8757 der Beilagen zu den Stenographischen Protokollen des Bundesrates

 

Bericht

des Ausschusses für Verfassung und Föderalismus

über den Beschluss des Nationalrates vom 4. Juli 2012 betreffend ein Bundesgesetz, mit dem das Bundes-Verfassungsgesetz und das Zahlungsbilanzstabilisierungsgesetz geändert werden (ESM-Begleitnovelle)

Der gegenständliche Beschluss des Nationalrates wurde als Initiativantrag der Abgeordneten zum Nationalrat Dr. Peter Wittmann, Dkfm. Dr. Günter Stummvoll, Dr. Alexander Van der Bellen, Kolleginnen und Kollegen eingebracht und steht im Zusammenhang mit der Änderung des Bundes-Verfassungsgesetzes und das Zahlungsbilanzstabilisierungsgesetzes.

Es wird in die Verfassung ein Passus eingefügt, wonach der Nationalrat in Angelegenheiten des Europäischen Stabilitätsmechanismus mitwirkt. Dabei muss die Regierung bzw. die Finanzministerin insbesondere in drei Fällen die Genehmigung des Nationalrats bei Entscheidungen der ESM-Organe – Gouverneursrat und Direktorium – einholen: für Grundsatzbeschlüsse, einem EU-Mitgliedsstaat Finanzhilfe zu gewähren, bei einer Änderung der Finanzhilfeinstrumente sowie bei einer Veränderung des genehmigten Stammkapitals, einer Anpassung des maximalen Darlehensvolumens und bei Abruf von genehmigtem nicht eingezahlten Stammkapital. Darüber hinaus werden die Abgeordneten auch beabsichtigte Sekundärmarktinterventionen ablehnen können und die Möglichkeit erhalten, Stellungnahmen zu allen ESM-Angelegenheiten abzugeben.

Um eine rasche und flexible Abwicklung des parlamentarischen Mitwirkungsverfahrens zu ermöglichen, werden analog zum EU-Unterausschuss, zwei Ständige Unterausschüsse des Budgetausschusses eingerichtet, denen die Mitwirkungsrechte des Nationalrats übertragen werden. Einer dieser beiden Ausschüsse wird sich ausschließlich mit sekundärmarktrelevanten Maßnahmen, etwa den Aufkauf von Staatsanleihen, befassen und damit in einem kleinen Kreis die parlamentarische Beteiligung an vertraulichen Maßnahmen im Rahmen des ESM gewährleisten. Für die Beratungen der beiden Ständigen Unterausschüsse ist grundsätzlich Vertraulichkeit vorgesehen, Beschlüsse sollen in der Regel jedoch, gegebenenfalls zeitversetzt, verlautbart werden. Die österreichischen Mitglieder der ESM-Organe sind berechtigt, an den Sitzungen der beiden Unterausschüsse teilzunehmen.

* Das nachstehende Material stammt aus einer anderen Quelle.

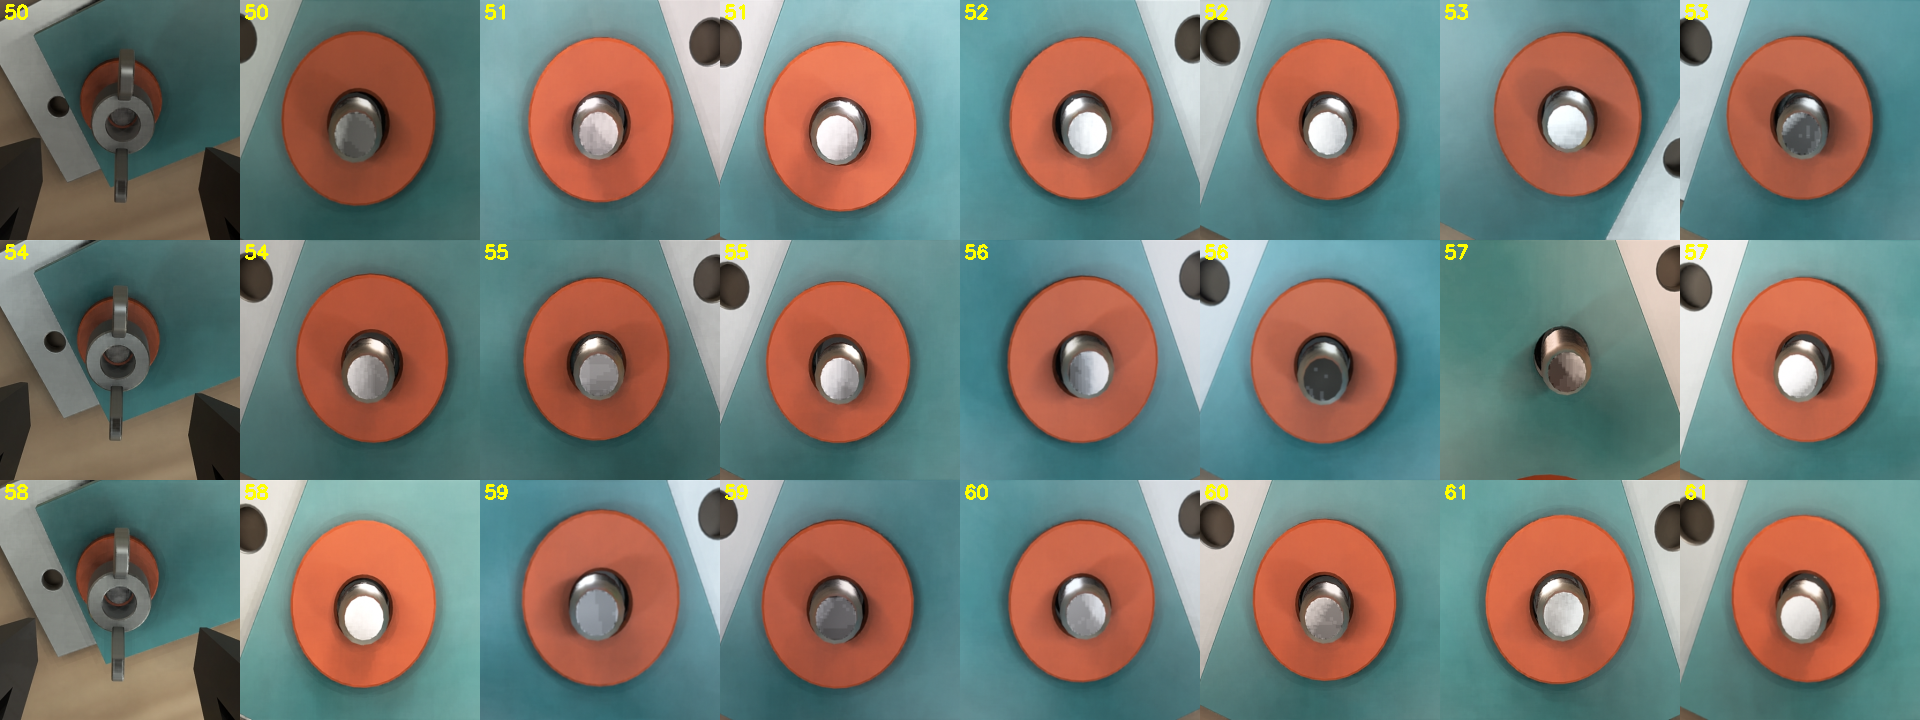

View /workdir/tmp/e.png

Zentrale Entscheidungen, insbesondere der Beschluss, einem EU-Mitgliedstaat grundsätzlich Finanzhilfe zu gewähren, sowie eine Änderung der Finanzhilfeinstrumente, wird dem Plenum des Nationalrats vorbehalten bleiben. Nur bei besonderer Dringlichkeit ist ein Einspringen des Ständigen Unterausschusses in ESM-Angelegenheiten vorgesehen. In solchen Fällen muss die Regierung das Plenum des Nationalrats jedoch im Nachhinein in Form einer Erklärung informieren, um eine öffentliche Debatte über die gesetzten Maßnahmen und deren Auswirkungen auf Österreich sicherzustellen.

Die Finanzministerin ist verpflichtet, dem Nationalrat regelmäßig über sämtliche im Rahmen des Euro-Schutzschirms getroffenen Maßnahmen zu berichten. Im Hinblick auf die zum Teil notwendige Wahrung der Vertraulichkeit gibt es besondere Vervielfältigungs- und Verteilungsregeln.

Die Berichte des Finanzministeriums gemäß Zahlungsbilanzstabilisierungsgesetz werden dem Budgetausschuss des Nationalrats, und nicht wie bisher dem Hauptausschuss, vorgelegt.

Dieser Beschluss des Nationalrates ist ein Fall des Artikel 44 Absatz 2 B‑VG und bedarf daher der in Anwesenheit von mindestens der Hälfte der Mitglieder und einer Mehrheit von zwei Dritteln der abgegebenen Stimmen zu erteilenden Zustimmung des Bundesrates.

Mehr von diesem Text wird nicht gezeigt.